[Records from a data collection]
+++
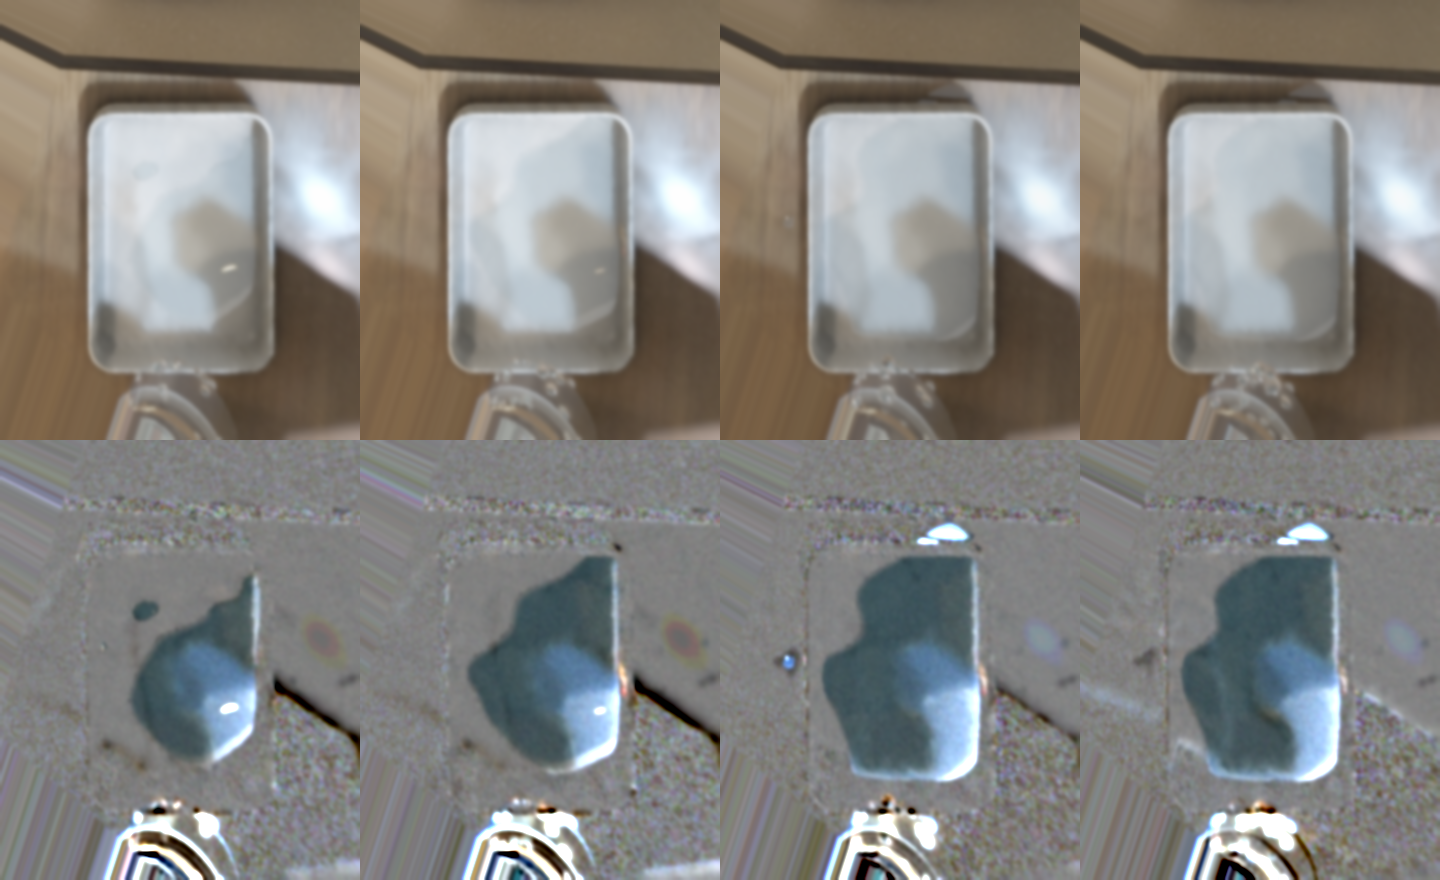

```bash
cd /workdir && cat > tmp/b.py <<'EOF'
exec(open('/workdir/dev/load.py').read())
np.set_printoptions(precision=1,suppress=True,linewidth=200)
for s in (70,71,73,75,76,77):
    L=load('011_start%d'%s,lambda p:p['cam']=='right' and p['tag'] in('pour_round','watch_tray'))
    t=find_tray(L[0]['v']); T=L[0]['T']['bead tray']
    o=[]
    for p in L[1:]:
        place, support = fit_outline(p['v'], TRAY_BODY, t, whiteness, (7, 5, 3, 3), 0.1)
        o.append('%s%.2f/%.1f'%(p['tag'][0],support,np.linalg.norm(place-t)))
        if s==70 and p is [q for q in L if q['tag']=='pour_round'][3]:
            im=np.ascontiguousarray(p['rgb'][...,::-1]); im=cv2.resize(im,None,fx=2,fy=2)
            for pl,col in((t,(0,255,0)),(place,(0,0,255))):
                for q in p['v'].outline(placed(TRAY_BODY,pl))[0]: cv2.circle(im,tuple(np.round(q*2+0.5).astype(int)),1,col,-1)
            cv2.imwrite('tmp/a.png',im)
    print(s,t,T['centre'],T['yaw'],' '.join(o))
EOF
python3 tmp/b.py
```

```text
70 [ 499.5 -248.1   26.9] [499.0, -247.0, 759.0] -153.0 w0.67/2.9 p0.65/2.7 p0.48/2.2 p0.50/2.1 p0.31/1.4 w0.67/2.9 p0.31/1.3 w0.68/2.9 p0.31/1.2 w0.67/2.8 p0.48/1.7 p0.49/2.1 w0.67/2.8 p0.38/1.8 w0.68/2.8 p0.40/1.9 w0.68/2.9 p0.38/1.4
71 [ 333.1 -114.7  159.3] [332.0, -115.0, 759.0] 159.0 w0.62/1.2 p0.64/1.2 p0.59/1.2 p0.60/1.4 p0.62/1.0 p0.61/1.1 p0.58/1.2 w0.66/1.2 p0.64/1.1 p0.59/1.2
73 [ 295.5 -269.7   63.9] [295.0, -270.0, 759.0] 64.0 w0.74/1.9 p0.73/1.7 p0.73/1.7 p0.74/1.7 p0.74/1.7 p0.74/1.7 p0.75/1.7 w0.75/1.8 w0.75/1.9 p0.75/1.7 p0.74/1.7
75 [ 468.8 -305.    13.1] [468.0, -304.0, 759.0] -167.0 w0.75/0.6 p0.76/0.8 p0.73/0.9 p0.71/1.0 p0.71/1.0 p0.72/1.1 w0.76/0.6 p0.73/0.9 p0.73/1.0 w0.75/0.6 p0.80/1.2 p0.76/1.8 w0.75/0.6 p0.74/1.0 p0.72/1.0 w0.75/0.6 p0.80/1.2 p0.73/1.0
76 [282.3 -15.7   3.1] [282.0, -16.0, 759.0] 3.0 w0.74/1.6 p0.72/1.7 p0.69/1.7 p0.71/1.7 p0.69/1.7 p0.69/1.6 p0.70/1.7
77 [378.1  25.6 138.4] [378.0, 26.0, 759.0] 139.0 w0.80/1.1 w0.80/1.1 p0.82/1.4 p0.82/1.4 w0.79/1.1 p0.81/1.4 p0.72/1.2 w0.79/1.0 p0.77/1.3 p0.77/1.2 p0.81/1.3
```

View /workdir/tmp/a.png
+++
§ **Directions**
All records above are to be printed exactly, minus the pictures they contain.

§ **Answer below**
```bash
cd /workdir && cat > tmp/b.py <<'EOF'
exec(open('/workdir/dev/load.py').read())
np.set_printoptions(precision=1,suppress=True,linewidth=200)
for s in (70,71,73,75,76,77):
    L=load('011_start%d'%s,lambda p:p['cam']=='right' and p['tag'] in('pour_round','watch_tray'))
    t=find_tray(L[0]['v']); T=L[0]['T']['bead tray']
    o=[]
    for p in L[1:]:
        place, support = fit_outline(p['v'], TRAY_BODY, t, whiteness, (7, 5, 3, 3), 0.1)
        o.append('%s%.2f/%.1f'%(p['tag'][0],support,np.linalg.norm(place-t)))
        if s==70 and p is [q for q in L if q['tag']=='pour_round'][3]:
            im=np.ascontiguousarray(p['rgb'][...,::-1]); im=cv2.resize(im,None,fx=2,fy=2)
            for pl,col in((t,(0,255,0)),(place,(0,0,255))):
                for q in p['v'].outline(placed(TRAY_BODY,pl))[0]: cv2.circle(im,tuple(np.round(q*2+0.5).astype(int)),1,col,-1)
            cv2.imwrite('tmp/a.png',im)
    print(s,t,T['centre'],T['yaw'],' '.join(o))
EOF
python3 tmp/b.py
```

```text
70 [ 499.5 -248.1   26.9] [499.0, -247.0, 759.0] -153.0 w0.67/2.9 p0.65/2.7 p0.48/2.2 p0.50/2.1 p0.31/1.4 w0.67/2.9 p0.31/1.3 w0.68/2.9 p0.31/1.2 w0.67/2.8 p0.48/1.7 p0.49/2.1 w0.67/2.8 p0.38/1.8 w0.68/2.8 p0.40/1.9 w0.68/2.9 p0.38/1.4
71 [ 333.1 -114.7  159.3] [332.0, -115.0, 759.0] 159.0 w0.62/1.2 p0.64/1.2 p0.59/1.2 p0.60/1.4 p0.62/1.0 p0.61/1.1 p0.58/1.2 w0.66/1.2 p0.64/1.1 p0.59/1.2
73 [ 295.5 -269.7   63.9] [295.0, -270.0, 759.0] 64.0 w0.74/1.9 p0.73/1.7 p0.73/1.7 p0.74/1.7 p0.74/1.7 p0.74/1.7 p0.75/1.7 w0.75/1.8 w0.75/1.9 p0.75/1.7 p0.74/1.7
75 [ 468.8 -305.    13.1] [468.0, -304.0, 759.0] -167.0 w0.75/0.6 p0.76/0.8 p0.73/0.9 p0.71/1.0 p0.71/1.0 p0.72/1.1 w0.76/0.6 p0.73/0.9 p0.73/1.0 w0.75/0.6 p0.80/1.2 p0.76/1.8 w0.75/0.6 p0.74/1.0 p0.72/1.0 w0.75/0.6 p0.80/1.2 p0.73/1.0
76 [282.3 -15.7   3.1] [282.0, -16.0, 759.0] 3.0 w0.74/1.6 p0.72/1.7 p0.69/1.7 p0.71/1.7 p0.69/1.7 p0.69/1.6 p0.70/1.7
77 [378.1  25.6 138.4] [378.0, 26.0, 759.0] 139.0 w0.80/1.1 w0.80/1.1 p0.82/1.4 p0.82/1.4 w0.79/1.1 p0.81/1.4 p0.72/1.2 w0.79/1.0 p0.77/1.3 p0.77/1.2 p0.81/1.3
```

View /workdir/tmp/a.png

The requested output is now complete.